Menag di Khotbah Jumat: Pejabat Kerap Tertutup Hindari KPK

CNN Indonesia | Sabtu, 02/11/2019 07:10 WIB
Menag di Khotbah Jumat: Pejabat Kerap Tertutup Hindari KPK Menag Fachrul Razi bicara soal korupsi dan toleransi dalam khotbah Jumat perdananya di Istiqlal. (CNN Indonesia/ Feri Agus Setyawan)
Jakarta, CNN Indonesia -- Menteri Agama Fachrul Razi menyinggung masalah pejabat yang kerap beraktivitas di ruang tertutup demi terhindar dari KPK dalam khotbah Jumat-nya, di masjid Istiqlal, Jakarta, Jumat (1/11). Selain itu, ia juga bicara soal toleransi dalam perbedaan.

Hal itu disampaikannya saat menjadi penceramah di Masjid Istiqlal, Jakarta, Jum'at (1/11). Dalam ceramah ini diangkat tema 'Merajut Persatuan dan Kesatuan'.

Dalam ceramahnya, ia menyinggung perihal pemimpin yang tertangkap KPK lantaran tidak bertanggung jawab dalam mengemban amanah. Padahal, kata dia, Nabi Muhammad SAW telah memberi pesan kalau pemimpin harus bersikap adil dalam menjalankan amanah.


"Acap kali orang (pejabat) melakukan kegiatan di ruang sempit dan tertutup. Mungkin diharapkannya, mohon maaf, KPK tak lihat atau aparat hukum tak lihat," tutur dia.

Lebih lanjut Fachrul mengatakan masih banyak orang yang berbuat zalim lainnya. Padahal, Tuhan selalu mengawasi pergerakan setiap manusia.

[Gambas:Video CNN]
"Sebagian pejabat atau kita pada saat berbuat zalim tidak segera mendapat balasan dari Allah, [justru] senang, [berkata] 'mudah-mudahan Allah sudah lupa'. Namun Allah ingatkan, 'jangan sekali-sekali mengira Allah lalai terhadap orang zalim'," tambahnya.

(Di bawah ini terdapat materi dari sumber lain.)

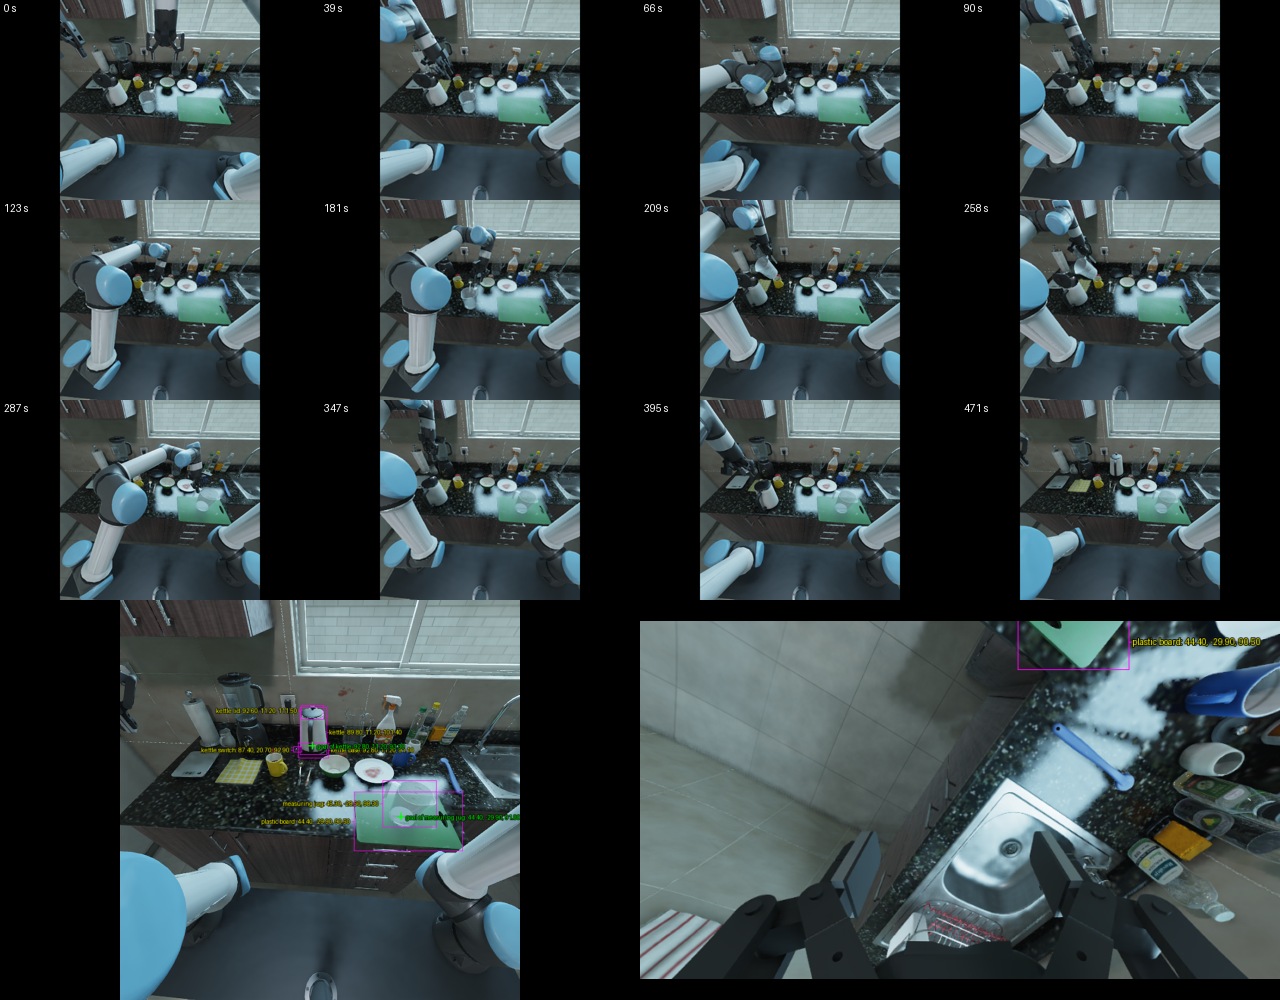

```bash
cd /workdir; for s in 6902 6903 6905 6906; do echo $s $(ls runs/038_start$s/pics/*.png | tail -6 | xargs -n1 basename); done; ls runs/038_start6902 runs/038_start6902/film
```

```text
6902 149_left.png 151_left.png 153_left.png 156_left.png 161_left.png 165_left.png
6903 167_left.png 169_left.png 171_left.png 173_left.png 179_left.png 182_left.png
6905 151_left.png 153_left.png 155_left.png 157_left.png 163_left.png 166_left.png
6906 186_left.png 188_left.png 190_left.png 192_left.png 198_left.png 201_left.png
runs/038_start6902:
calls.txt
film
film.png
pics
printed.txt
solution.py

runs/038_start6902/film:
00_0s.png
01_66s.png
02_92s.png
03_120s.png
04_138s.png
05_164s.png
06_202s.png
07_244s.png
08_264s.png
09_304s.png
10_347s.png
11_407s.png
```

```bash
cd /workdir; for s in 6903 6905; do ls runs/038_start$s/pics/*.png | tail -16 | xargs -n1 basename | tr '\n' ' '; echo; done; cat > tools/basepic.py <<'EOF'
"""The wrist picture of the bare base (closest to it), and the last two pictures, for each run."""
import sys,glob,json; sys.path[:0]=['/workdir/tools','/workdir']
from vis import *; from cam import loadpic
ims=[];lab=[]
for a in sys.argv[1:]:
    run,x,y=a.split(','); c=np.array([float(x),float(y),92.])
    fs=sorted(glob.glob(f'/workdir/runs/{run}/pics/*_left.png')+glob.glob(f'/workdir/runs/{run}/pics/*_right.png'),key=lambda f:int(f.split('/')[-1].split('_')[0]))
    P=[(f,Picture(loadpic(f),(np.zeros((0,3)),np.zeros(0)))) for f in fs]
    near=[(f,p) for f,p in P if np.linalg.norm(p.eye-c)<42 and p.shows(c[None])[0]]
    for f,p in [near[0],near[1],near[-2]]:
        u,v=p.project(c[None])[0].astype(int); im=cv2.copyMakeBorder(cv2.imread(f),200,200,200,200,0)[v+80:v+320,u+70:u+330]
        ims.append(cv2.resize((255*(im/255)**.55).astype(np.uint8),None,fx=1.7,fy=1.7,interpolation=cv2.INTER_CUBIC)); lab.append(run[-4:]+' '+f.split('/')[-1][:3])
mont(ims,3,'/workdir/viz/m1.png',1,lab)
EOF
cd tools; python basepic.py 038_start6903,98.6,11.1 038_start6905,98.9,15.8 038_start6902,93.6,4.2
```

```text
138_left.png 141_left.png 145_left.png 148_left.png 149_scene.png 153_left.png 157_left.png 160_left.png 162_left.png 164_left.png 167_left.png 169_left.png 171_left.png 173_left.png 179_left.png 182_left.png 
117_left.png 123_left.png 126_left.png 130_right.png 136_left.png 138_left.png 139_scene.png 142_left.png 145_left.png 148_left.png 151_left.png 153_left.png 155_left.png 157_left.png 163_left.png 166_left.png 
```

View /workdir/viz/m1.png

Fachrul juga menyinggung soal masalah perbedaan di Indonesia. Baginya, itu membawa suatu keberkahan dan pelajaran tersendiri. Misalnya, hubungan silaturahmi yang semakin sering antar-warga.

"Nah di sini letaknya ibadah, ini lah letaknya toleransi, di sini letaknya kemudian tentang kasih sayang, hubungan silaturahmi antara satu dan yang lainnya," ucap dia.

Mengutip surat Al-Hujurat ayat 13, Fachrul menyimpulkan perbedaan tersebut semata-mata agar setiap manusia dapat saling mengenal satu sama lain.

Ayat itu mengatakan, 'Wahai manusia! Sungguh, Kami telah menciptakan kamu dari seorang laki-laki dan seorang perempuan, kemudian Kami jadikan kamu berbangsa-bangsa dan bersuku-suku agar kamu saling mengenal. Sesungguhnya yang paling mulia di antara kamu di sisi Allah ialah orang yang paling bertakwa. Sungguh, Allah Maha Mengetahui, Mahateliti.'

"Pertanyaannya adalah kenapa Tuhan menciptakan bangsa dan manusia yang berbeda-beda? Jawaban utama di ayat ini adalah supaya saling mengenal satu sama lain. Dengan saling mengenal itu kita dapat belajar dengan baik dari satu dengan yang lain," simpulnya.